Surabaya, MEMANGGIL.CO – Rumah Sakit Daerah (RSD) Prof. dr. Moeljono Surabaya atau RS Jiwa Menur mencatat peningkatan signifikan kasus percobaan bunuh diri dan melukai diri sendiri. 

Rata-rata Instalasi Gawat Darurat rumah sakit menerima hampir satu kasus baru setiap hari.

Direktur RS Menur, drg. Vitria Dewi, mengungkapkan lonjakan tersebut terjadi pada Mei dan Juni 2026.

"Kalau sekarang kami merata-rata di bulan Mei dan Juni itu, kami bisa mengatakan satu hari satu kasus," ujar Vitria, Rabu (26/08/2026).

Sepanjang Mei 2026 tercatat 27 kasus. Hingga 27 Juni 2026, kembali masuk 22 pasien dengan kondisi serupa. 

"Padahal dulu kami hanya mendapatkan kasus itu di hari Sabtu atau Minggu. Artinya ada satu peningkatan riil yang memprihatinkan," katanya. 

Data medis menunjukkan lebih dari 80 persen pasien berusia di bawah 30 tahun. Tingginya jumlah pasien membuat keterisian 362 tempat tidur khusus jiwa di RS Menur mencapai lebih dari 80 persen.

Psikiater Anak dan Remaja RS Menur, dr. Ivana Sajogo, menyebut pasien termuda yang dirawat inap berusia 9 tahun. 

Ruang perawatan anak dengan kapasitas 12 ranjang saat ini juga terus penuh.

"Usia termuda rawat inap itu usia sembilan tahun waktu itu, dengan kondisi gangguan mental yang sudah mengganggu lingkungannya," ungkap Ivana.

Penanganan dilakukan secara holistik dengan melibatkan keluarga, guru, hingga pemuka agama. 

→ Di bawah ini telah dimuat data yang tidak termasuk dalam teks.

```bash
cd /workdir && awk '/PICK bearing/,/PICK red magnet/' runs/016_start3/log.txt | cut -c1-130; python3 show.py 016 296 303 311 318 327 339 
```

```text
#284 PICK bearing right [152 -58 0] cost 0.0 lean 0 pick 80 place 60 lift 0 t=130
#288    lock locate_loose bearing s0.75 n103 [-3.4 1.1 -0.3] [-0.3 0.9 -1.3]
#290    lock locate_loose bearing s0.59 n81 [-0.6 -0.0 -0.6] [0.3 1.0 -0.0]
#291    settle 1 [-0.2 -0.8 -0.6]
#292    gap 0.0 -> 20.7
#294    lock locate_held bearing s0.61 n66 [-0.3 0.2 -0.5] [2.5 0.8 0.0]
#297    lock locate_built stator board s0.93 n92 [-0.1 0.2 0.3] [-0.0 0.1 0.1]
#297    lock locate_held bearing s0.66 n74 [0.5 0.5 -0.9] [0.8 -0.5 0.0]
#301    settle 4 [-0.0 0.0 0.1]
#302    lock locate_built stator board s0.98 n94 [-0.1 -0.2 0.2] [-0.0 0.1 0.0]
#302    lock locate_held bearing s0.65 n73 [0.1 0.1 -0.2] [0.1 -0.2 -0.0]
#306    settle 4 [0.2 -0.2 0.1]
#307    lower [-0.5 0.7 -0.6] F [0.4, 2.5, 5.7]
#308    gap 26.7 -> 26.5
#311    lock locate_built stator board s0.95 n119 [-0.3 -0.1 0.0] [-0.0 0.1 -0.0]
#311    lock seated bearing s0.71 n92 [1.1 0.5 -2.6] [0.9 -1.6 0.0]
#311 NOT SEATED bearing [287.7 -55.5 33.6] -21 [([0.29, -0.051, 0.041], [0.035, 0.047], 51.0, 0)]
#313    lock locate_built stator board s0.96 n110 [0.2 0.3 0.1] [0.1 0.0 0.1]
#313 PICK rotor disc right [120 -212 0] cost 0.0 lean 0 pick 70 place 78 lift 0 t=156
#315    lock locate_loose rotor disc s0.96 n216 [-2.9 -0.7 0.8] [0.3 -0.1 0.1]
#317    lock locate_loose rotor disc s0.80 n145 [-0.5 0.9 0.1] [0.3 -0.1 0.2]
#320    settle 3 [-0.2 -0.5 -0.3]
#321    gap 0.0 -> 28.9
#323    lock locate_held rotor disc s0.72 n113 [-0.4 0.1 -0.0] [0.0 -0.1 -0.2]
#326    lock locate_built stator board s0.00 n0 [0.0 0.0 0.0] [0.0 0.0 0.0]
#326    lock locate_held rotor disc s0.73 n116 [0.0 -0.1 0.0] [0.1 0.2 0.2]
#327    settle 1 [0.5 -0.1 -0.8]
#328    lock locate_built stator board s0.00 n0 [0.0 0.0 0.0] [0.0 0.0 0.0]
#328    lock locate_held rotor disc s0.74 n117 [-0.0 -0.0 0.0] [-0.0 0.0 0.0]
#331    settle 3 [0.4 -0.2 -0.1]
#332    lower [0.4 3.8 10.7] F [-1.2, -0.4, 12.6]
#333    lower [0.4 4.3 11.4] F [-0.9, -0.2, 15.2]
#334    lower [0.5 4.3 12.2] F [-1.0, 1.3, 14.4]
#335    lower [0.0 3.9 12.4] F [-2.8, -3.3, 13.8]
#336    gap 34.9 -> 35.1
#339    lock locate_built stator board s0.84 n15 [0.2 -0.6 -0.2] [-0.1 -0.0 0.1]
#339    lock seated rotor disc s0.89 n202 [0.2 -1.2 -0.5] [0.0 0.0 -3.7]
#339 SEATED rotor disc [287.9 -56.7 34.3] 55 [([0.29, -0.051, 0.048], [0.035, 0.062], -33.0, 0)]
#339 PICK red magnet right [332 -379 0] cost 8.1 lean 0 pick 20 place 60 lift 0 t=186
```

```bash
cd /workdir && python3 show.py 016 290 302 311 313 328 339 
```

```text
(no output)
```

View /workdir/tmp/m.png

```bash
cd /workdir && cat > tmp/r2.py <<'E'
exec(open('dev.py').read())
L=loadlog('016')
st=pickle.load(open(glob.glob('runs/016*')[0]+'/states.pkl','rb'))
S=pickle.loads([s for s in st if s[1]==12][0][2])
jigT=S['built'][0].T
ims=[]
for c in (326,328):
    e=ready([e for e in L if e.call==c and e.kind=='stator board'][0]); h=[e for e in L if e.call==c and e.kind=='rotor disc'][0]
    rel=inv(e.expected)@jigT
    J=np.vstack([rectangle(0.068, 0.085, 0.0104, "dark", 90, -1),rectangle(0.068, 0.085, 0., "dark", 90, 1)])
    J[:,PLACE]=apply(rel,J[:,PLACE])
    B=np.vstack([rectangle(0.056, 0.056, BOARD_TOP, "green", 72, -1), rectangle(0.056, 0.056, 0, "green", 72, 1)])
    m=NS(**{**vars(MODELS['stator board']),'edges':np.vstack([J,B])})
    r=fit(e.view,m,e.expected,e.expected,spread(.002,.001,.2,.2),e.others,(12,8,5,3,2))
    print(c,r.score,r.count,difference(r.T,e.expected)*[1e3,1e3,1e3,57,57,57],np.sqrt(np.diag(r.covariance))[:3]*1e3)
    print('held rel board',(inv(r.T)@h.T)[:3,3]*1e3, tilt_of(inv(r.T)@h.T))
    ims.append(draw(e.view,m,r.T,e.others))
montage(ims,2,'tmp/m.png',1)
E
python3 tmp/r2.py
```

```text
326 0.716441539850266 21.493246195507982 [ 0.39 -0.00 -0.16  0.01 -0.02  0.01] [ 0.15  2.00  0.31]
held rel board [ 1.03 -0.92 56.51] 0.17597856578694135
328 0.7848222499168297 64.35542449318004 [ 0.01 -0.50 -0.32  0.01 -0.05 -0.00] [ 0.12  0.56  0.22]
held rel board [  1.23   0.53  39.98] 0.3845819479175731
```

"Penanganan di psikiatri itu holistik. Jadi kalau perlu gurunya dihadirkan, atau jika orang tua meminta didampingi pemuka agama juga kami fasilitasi," imbuhnya.

Ketua Ikatan Sarjana Komunikasi Indonesia (ISKI) Jatim, Suko Widodo, menyoroti faktor gaya hidup digital sebagai salah satu pemicu. 

Suko Widodo menilai interaksi manusia kini minim empati karena terlalu bergantung pada gawai.

"Di masa silam orang bisa saling bercakap-cakap, ketemu, dan mendengarkan. Tapi hari ini mereka berjumpa dalam ruang digital yang tidak touchable, sehingga tingkat kepekaan emosinya tidak ada," terang Suko.

Ia mengajak masyarakat membangun komunikasi humanis di keluarga dan mengelola penggunaan gawai secara wajar. 

Suko juga menekankan orang tua harus memahami perubahan zaman agar bisa mendampingi anak dengan baik.

"Orang tua mau tidak mau harus memahami bahwa zaman sudah berubah. Harusnya orang tua lebih sering bertemu dengan anak dan membicarakannya bersama," pungkasnya.